Di sisi lain, sejarah menunjukkan bahwa Nabi memperlakukan orang kafir Mekah dengan ramah. Nabi melihat mad'u sebagai objek dakwah dan saudara sesama manusia yang perlu dikembalikan ke jalan kebenaran. Oleh karena itu, Nabi tetap bersikap lemah lembut terlepas dari seberapa besar pelanggaran yang mereka lakukan. bahkan ketika mereka berusaha untuk boikot di Mekah, Nabi diboikot dari segi ekonomi. Mereka mengatakan apa yang Nabi beli agar tidak dijual dan apa yang Nabi jual agar tidak dibeli. Meskipun Mekah adalah kota merkantilis dan perdagangan adalah ciri khas masyarakatnya, Sebagai dai, Nabi menanggapi situasi seperti itu dengan akhlak mulia.
Terdapat dua akhlak seorang dai berdasarkan petunjuk Al-Qur’an, yakni lemah lembut dan pemaaf. Akhlak berikutnya yang harus dimiliki oleh seorang dai adalah memintakan ampunan bagi mad’u yang terlanjur berbuat dosa kepada Allah. Hal itu tertuang dalam potongan ayat, “Mohonkanlah ampunan bagi mereka” (Qs. Ali Imran/3: 159).

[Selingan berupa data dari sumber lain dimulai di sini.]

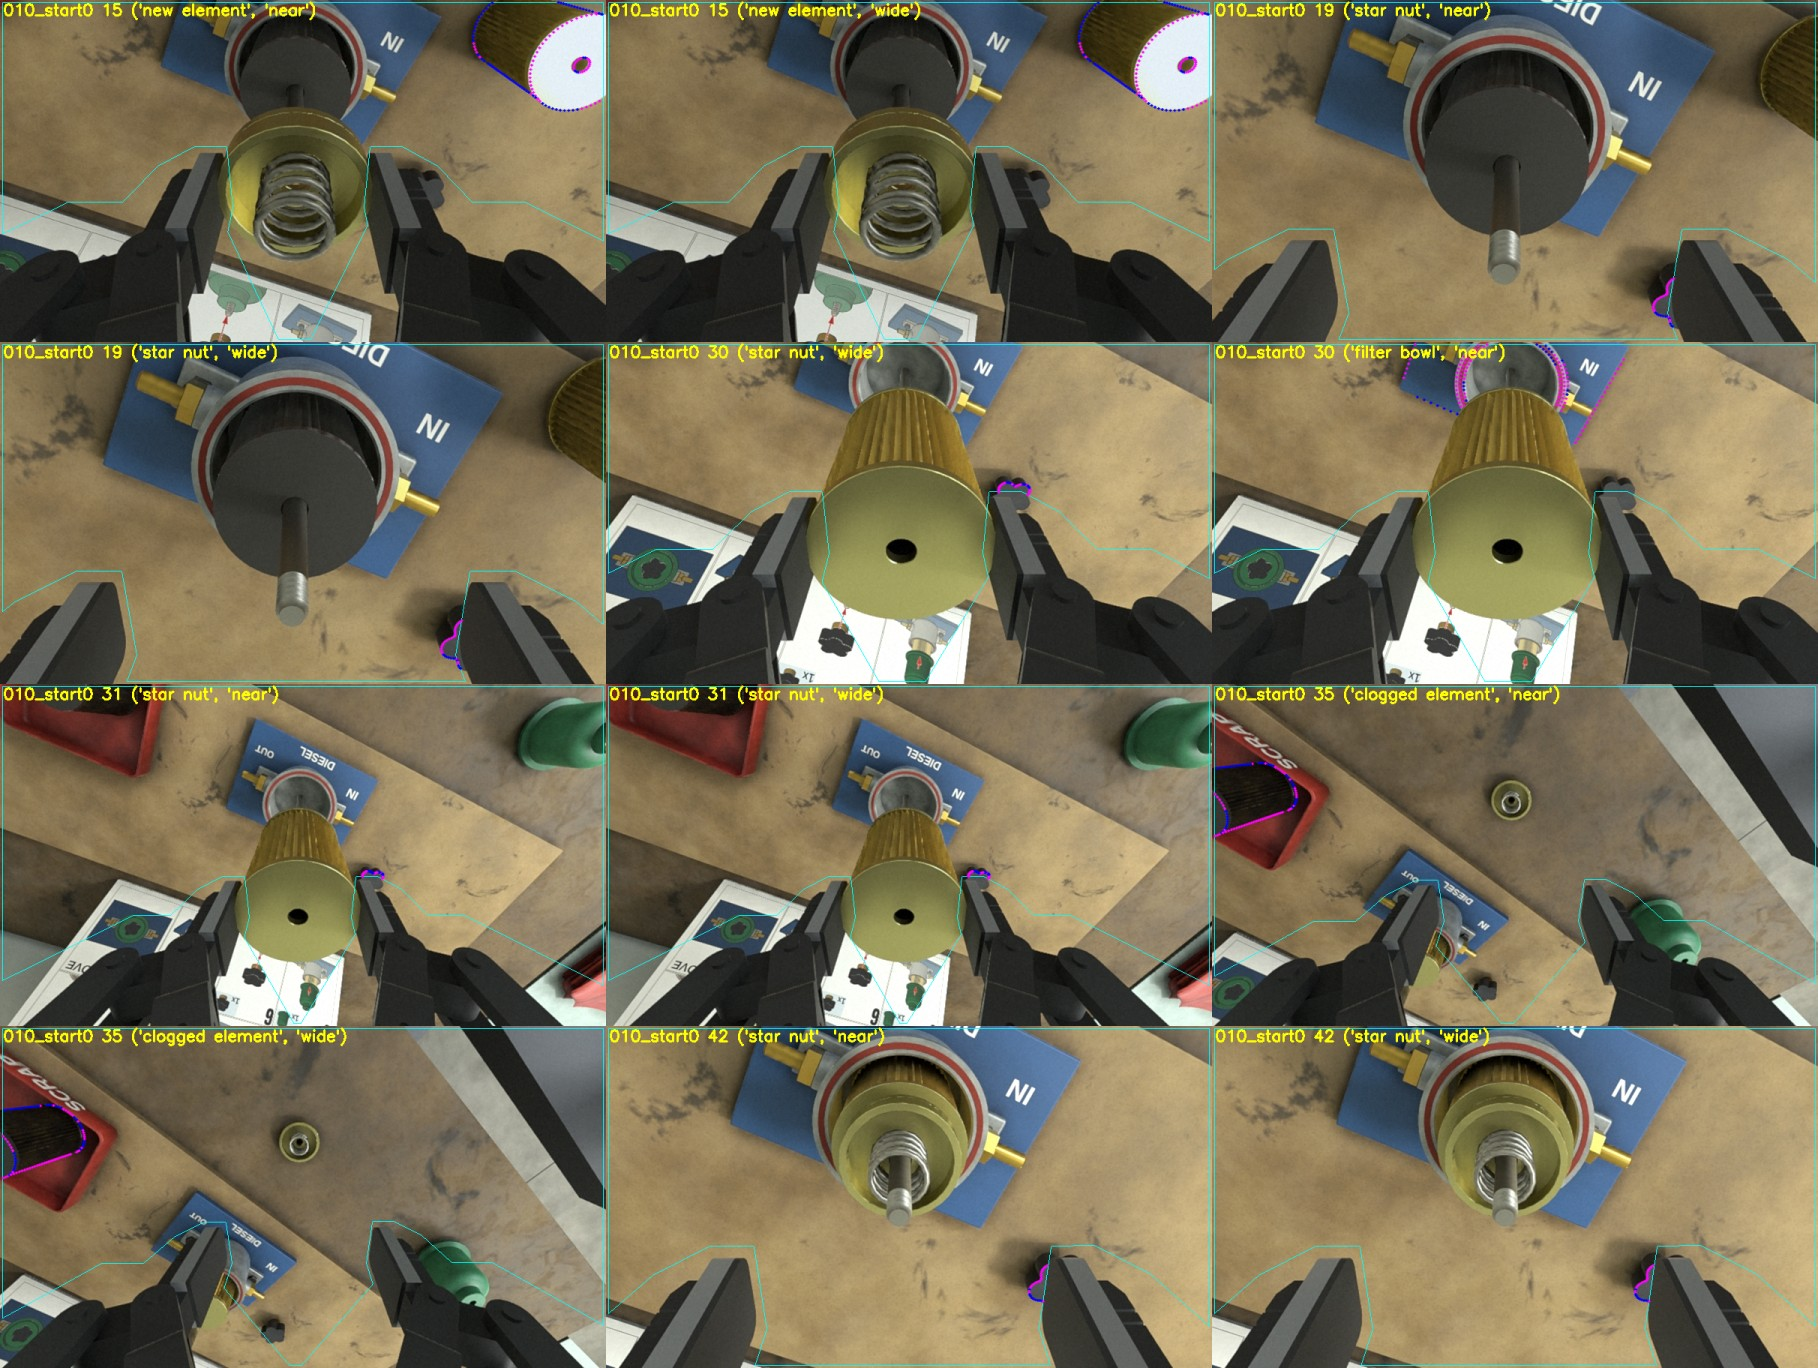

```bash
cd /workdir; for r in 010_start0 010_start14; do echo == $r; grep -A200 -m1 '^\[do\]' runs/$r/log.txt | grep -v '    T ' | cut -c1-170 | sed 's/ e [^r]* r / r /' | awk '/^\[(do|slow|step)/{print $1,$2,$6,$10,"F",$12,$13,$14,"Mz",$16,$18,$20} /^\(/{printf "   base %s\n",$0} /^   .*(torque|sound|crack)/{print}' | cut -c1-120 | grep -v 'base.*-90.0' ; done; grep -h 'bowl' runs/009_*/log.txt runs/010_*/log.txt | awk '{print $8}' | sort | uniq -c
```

Akhlak seorang dai selanjutnya adalah mau bermusyawarah bersama mad’u. Allah mengajarkan, “Dan bermusyawarahlah dengan mereka dalam urusan itu” (Qs. Alu Imran/3: 159).
Saat Perang Uhud, sebagai juru dakwah, Nabi mengajak para sahabatnya untuk berunding. Mereka memiliki dua pilihan: tetap di Madinah atau keluar menyambut musuh di luar Madinah. Mayoritas teman menyarankan untuk mengejar musuh. Nabi kemudian memilih untuk meninggalkan Madinah bersama pasukannya.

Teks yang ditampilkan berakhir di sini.